HELP!! How to ask a girl out with a simple witty Python code??

Steven D'Aprano steve+comp.lang.python at pearwood.info
Thu Mar 5 21:53:37 EST 2015


Ben Finney wrote:

> Steven D'Aprano <steve+comp.lang.python at pearwood.info> writes:
> 
>> Ben Finney wrote:
>>
>> > sohcahtoa82 at gmail.com writes:
>> > 
>> >> I should have known better than to make a joke on this mailing
>> >> list. Someone is bound to get their panties all up in a bunch.
>> > 
>> > You should have known better than to make gendered slurs. Claiming
>> > “it was a joke” doesn't alter the sexism of your remarks. Cut that
>> > out.
>>
>> "You're asking a bunch of nerds for dating advice?"
> 
> “get their panties all up in a bunch” is a gendered slur. 

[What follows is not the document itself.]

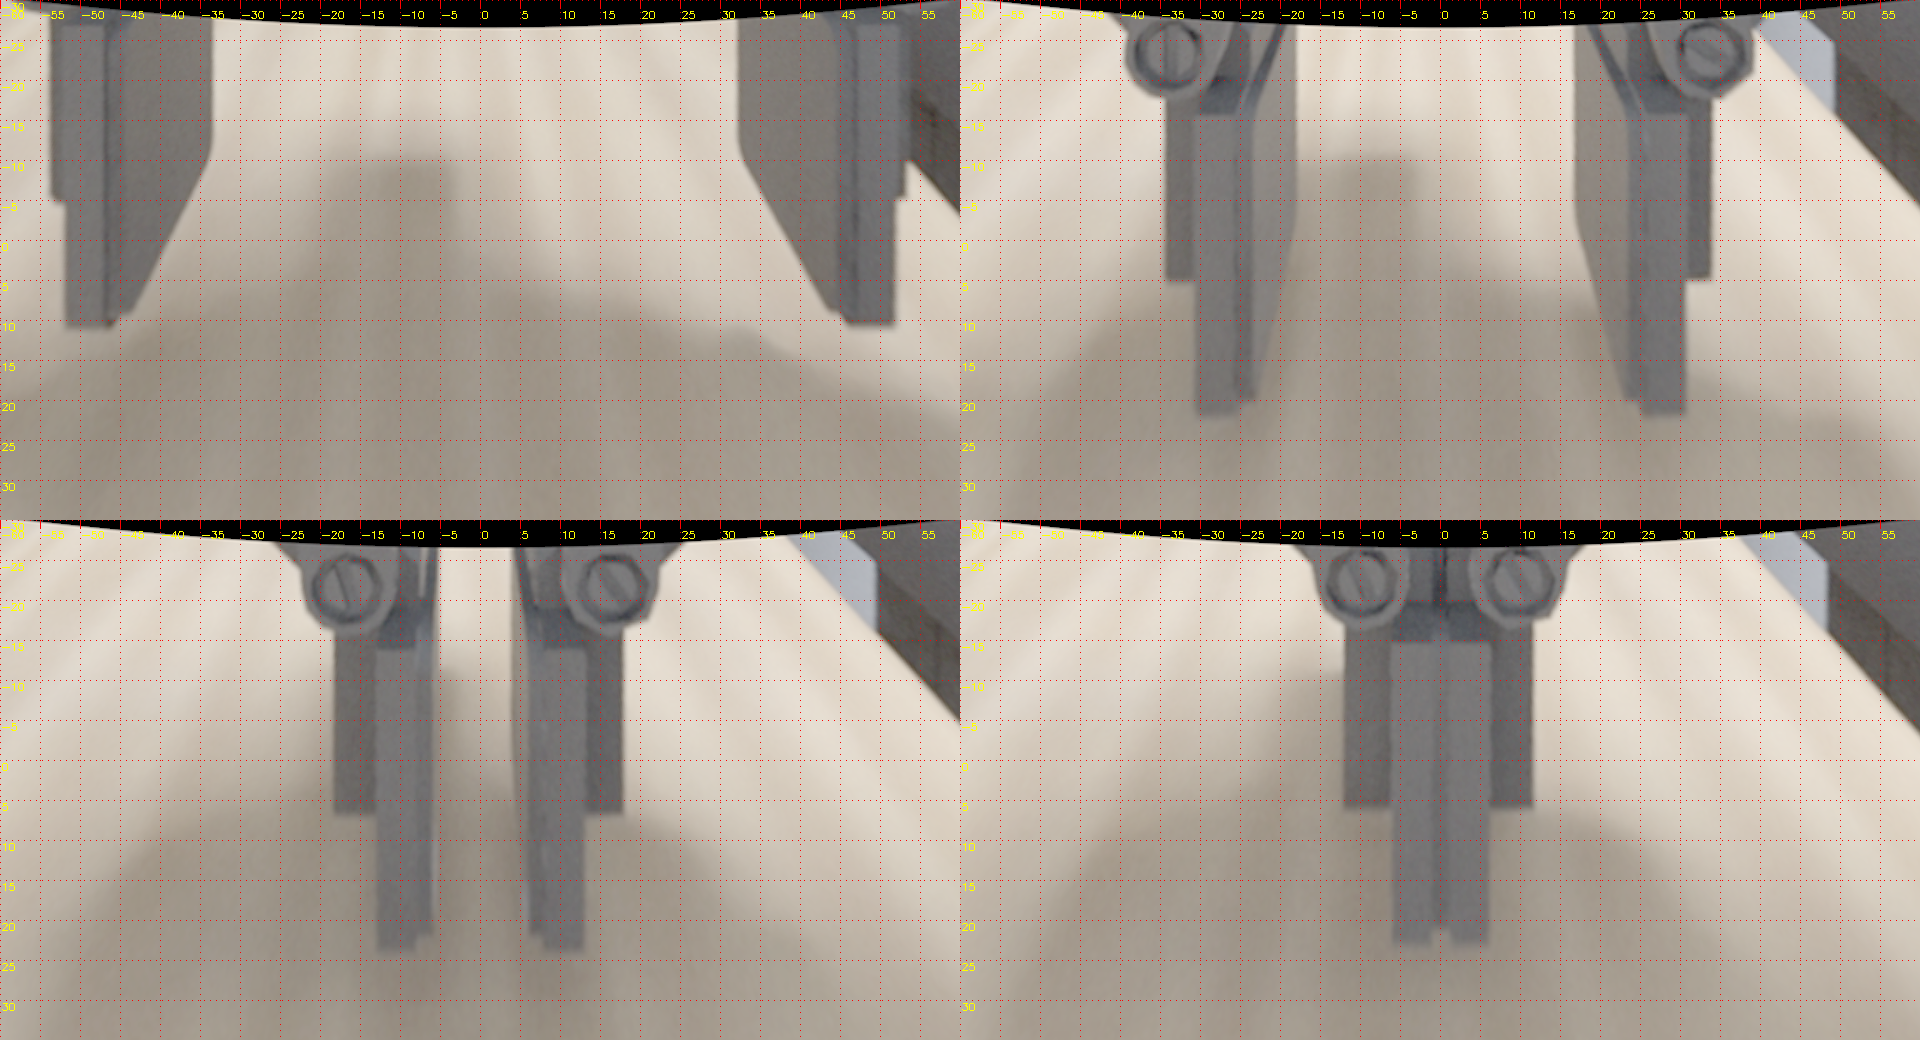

Ah, sorry about misunderstanding you. It wasn't clear to me that you were
referring to that specific comment rather than the original comment.


> It is implying 
> the person is female, as though the person should feel insulted by that.
> It uses the female gender as an insult.

Why do you interpret that as insulting to women merely on the basis of being
*female*?

Wearing panties/knickers is something anyone can do, of any gender and
sexual orientation. "Panties in a bunch" (or "knickers in a twist") is a
put-down on the basis of excessive sensitivity, not femaleness.

It seems to me that far from challenging sexual stereotypes, mainstream
feminist thought actually *reinforces* it: as evidence, you assumed that
only women wear panties, therefore any reference to panty-wearing is
therefore a slur on women.

It's only gender specific if you accept the sexist gendered stereotype that
all women are by definition thin-skinned and excessively sensitive. The
women I know are nothing like that, and consequently most of them are quite
happy to use "knickers in a twist" as a *non-gendered* put-down on the
basis of perceived behaviour, not sex.

It seems to my wife, and I agree with her, that mainstream feminism has lost
its way and is no longer about gender equality, but is now about enforcing
a neo-Victorian pseudo-politeness where nobody ever has to be exposed to
anything uncomfortable or that threatens to disturb them out of their
comfort zone. Hence the focus on codes of conduct, so-called "safe places",
trigger warnings and the like. Once upon a time, a safe place meant
somewhere where a battered woman could take shelter from her batterer. Now,
it apparently means a way to ostracise an actor for his personal religious
beliefs. (I'm referring to the Internet storm-in-a-teacup over Adam Baldwin
at Supanova.)

I do not buy into that philosophy, and neither do most of the woman I know.